The flaw isn't new, but many defenders counted on the fact that creating the conditions necessary to exploit it were "nontrivial," a term that in cryptography circles means nearly impossible to accomplish. Duong and Rizzo, two accomplished vulnerability experts, figured it out.

The BEAST tool works by creating additional "known" plaintext data blocks that are encrypted using known IVs. In cases of TLS 1.0/SSL 3.1 and earlier, RFC 2246 dictates that the IV of one packet or data stream is the last ciphertext block from the previous packet or data stream. This is inherently weak, because many of today's cryptographically protected data streams use cipher-block chaining, or CBC mode, for speed. In CBC mode, each block of plaintext is encrypted with information from the previous encrypted block. What makes each subsequent enciphered block unique (and uncrackable) from the previous block is a randomly generated IV. At least that's what is supposed to happen, but sometimes, as early versions of SSL and TLS (and WEP), it doesn't.

BEAST uses JavaScript running in a victim's Web browser to initiate many different encrypted data blocks, each time knowing the IV and the plaintext that is being encrypted (in an appropriately designed encryption system, neither of these conditions should be possible as it gives the attacker far too much known information to crib from). This is known as a "block-wise adaptive chosen plaintext attack." This attack was first theorized against SSL/TLS in 2006 by Gregory V. Bard. It led to the formation of TLS 1.1 and is implemented in OpenSSL 0.9.6d and later.

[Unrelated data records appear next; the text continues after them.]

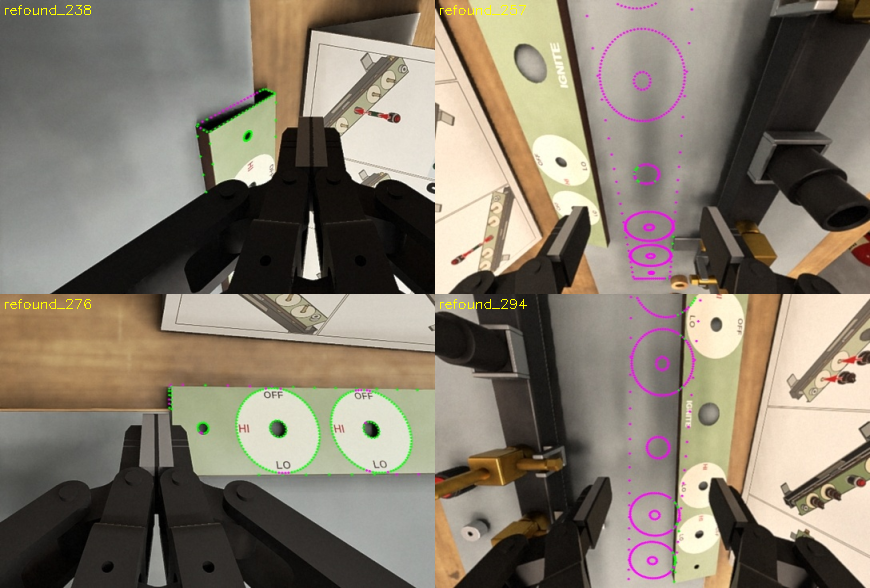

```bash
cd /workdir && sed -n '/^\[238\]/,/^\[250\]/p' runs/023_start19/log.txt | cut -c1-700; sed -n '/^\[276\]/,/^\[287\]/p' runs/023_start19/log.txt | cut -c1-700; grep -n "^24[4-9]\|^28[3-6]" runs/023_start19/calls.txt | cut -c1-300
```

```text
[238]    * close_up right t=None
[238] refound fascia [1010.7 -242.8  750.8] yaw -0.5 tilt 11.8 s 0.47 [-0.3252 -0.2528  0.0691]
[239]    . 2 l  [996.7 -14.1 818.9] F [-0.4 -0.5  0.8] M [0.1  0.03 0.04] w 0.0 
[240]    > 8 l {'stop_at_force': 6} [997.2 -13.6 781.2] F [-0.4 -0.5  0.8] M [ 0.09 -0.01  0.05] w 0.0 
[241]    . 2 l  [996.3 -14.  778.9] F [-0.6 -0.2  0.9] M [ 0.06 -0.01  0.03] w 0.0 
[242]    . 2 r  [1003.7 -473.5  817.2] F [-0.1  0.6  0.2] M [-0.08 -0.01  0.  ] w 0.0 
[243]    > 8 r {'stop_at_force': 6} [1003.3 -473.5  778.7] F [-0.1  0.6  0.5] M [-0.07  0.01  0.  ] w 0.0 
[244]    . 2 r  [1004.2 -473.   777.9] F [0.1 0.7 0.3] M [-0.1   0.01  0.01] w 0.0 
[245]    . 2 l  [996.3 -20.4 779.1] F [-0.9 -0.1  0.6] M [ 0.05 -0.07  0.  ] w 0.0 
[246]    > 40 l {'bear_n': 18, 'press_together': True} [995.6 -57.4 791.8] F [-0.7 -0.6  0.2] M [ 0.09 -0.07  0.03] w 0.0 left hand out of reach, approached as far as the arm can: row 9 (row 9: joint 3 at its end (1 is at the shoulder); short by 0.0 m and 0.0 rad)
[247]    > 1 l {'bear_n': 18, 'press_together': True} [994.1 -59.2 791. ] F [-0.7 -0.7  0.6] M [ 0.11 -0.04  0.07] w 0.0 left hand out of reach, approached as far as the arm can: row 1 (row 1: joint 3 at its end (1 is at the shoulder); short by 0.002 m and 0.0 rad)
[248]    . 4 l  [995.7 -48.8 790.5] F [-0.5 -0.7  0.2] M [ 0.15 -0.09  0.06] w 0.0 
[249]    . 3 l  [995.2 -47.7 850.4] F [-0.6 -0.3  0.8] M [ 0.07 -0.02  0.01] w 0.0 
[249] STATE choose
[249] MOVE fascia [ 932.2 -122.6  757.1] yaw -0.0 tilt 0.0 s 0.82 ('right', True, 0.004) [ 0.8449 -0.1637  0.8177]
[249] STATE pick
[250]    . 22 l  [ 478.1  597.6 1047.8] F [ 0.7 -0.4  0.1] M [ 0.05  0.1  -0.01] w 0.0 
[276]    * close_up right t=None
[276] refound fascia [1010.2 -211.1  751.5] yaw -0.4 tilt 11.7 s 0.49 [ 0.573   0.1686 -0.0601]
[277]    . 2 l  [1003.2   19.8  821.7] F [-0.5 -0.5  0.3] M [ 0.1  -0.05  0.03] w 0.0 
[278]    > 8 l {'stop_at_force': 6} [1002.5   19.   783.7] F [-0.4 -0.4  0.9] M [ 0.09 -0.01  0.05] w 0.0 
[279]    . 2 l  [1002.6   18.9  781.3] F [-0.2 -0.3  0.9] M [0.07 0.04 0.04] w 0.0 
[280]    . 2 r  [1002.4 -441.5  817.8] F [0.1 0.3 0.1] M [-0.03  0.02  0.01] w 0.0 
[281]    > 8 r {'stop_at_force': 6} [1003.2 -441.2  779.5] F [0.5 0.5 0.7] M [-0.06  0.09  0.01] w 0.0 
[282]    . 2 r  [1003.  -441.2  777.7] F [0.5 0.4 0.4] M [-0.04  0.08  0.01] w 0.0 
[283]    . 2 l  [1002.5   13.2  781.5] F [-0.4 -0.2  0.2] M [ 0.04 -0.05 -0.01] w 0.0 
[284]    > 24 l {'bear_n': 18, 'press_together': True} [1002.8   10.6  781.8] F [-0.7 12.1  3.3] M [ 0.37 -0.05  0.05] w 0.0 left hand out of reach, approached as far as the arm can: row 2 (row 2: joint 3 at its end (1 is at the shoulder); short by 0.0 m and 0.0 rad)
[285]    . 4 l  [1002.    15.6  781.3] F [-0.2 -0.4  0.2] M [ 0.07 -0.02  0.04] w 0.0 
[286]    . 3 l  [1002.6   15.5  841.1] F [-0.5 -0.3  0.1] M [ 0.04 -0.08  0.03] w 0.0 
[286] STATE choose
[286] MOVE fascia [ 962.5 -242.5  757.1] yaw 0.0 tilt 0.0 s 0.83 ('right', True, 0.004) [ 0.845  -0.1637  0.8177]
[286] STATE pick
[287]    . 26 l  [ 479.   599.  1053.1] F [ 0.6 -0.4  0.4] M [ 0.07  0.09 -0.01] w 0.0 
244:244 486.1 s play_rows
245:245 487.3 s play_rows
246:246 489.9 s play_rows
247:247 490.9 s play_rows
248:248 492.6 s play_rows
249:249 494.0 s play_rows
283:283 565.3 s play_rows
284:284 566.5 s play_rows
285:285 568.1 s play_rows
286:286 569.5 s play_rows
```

Unfortunately, TLS 1.1 and 1.2 versions are not enforced anywhere by default -- and to be effective, all other previous HTTPS protocols must be disallowed by at least one side of the connection. Most HTTPS-protected websites will probably not upgrade to TLS 1.1 or 1.2 for some time; if you upgrade your browser to TLS 1.1 and disallow any other type of connection, you will not be able to establish connections to most HTTPS hosts.

TLS 1.1 browser support

Only some of today's popular browsers currently support TLS 1.1, and even then, it may not be enabled by default. The latest versions of Microsoft Internet Explorer, Opera, and Windows versions of Safari support TLS 1.1 or 1.2. Google Chrome should have a fix out soon. For more detail, see Thierry Zoller's TLS/SSL Hardening & Compatibility Report 2011 (PDF).

Most observers expect all current capable browsers will enable TLS 1.1 and 1.2 by default soon. Microsoft offers built-in cipher support through its Schannel mechanism as an inherent part of Microsoft Windows. Both Microsoft Internet Explorer (5 and later) and Apple Safari (running on Windows) use Schannel. Schannel currently only offers support for TLS 1.1 and 1.2 on Microsoft Windows 7/Windows Server 2008 R2 (and later). It is unknown what Microsoft plans to do regarding earlier versions of Windows.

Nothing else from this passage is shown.